Jamais je n'ai été au cinéma avec la boule au ventre et la peur d'être déçue. Car il faut dire que la bande-annonce du film Les 3 frères, le retour n'était pas alléchante. Sans compter que la suite d'un film aussi culte que Les 3 frères, pratiquement 20 ans plus tard devait satisfaire l'attente des fans.

Les 3 frères est une des comédies qui a marqué ma génération par un groupe de comiques culte, les Inconnus. Pas une soirée entre amis se passent sans qu'on les cite.

Les revoir au cinéma, je ne m'y attendais plus mais finalement, ils l'ont fait et malgré la BA très moyenne et les critiques durs, j'ai passé un bon moment mais sans plus.

 

Alors on rit, c'est certain. Les gags s'enchaînent, les répliques sont drôles, les situations toujours tordues et rocambolesques. On retrouve avec plaisir cette fratrie de bras cassé qui traîne toujours autant de casseroles derrière elle. Il est sympa de savoir ce qu'est devenu Mickaël et de faire connaissance avec Sarah qui apporte une touche de féminité.
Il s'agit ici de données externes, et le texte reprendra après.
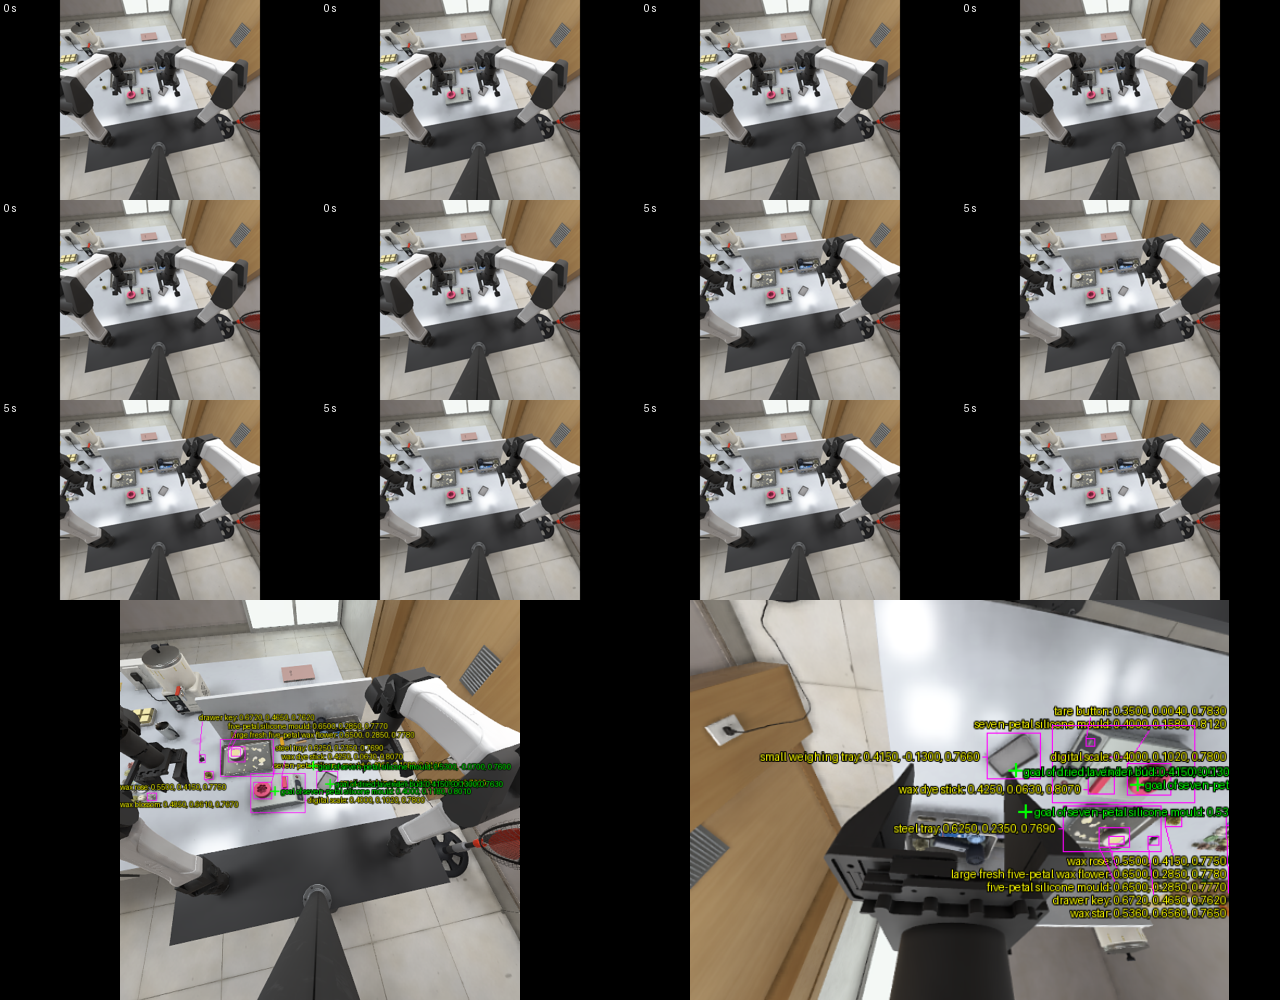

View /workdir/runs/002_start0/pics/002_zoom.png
Pourtant, ça ne sort pas du lot. Le film est une comédie sympathique comme on sait les faire en France mais ne tire pas son épingle du jeu comme son premier opus ou des fims comme Incassable ou Bienvenue chez les Ch'tis.

 

Quels sont mes reproches?

La situation: encore une histoire d'héritage. J'aurais aimé les découvrir dans une situation différente.

Les stéréotypes: la banlieue ultra wouech-wouech, c'est pénible car on la mange déjà à toutes les sauces dans tous les films abordant le sujet.

L'absence de Marie et Juliette: mine de rien, j'aurais aimé savoir ce qu'elles étaient devenues.

La critique de la société: bah oui, là où les 3 frères se distinguait par rapport aux autres comédies était la critique de la société, une caricature de l'administration et des lois françaises et le film disait tout haut ce que la majorité des français pensait tout bas.

 

Dans l'ensemble, il reste très correct et largement au-dessus de sa bande-annonce et de ce que racontent les critiques. Après, je vais être honnête, il n'arrive pas à la hauteur du premier et n'aura pas le même impact sur le public. Je ne pense pas qu'on fera de nombreuses références à ce film.

 

C'est dommage car les Inconnus sont des artistes formidables qui comprennent très bien les travers de notre société. Quand on regarde leurs anciens sketchs, il n'est pas difficile de remarquer qu'ils sont toujours d'actualité.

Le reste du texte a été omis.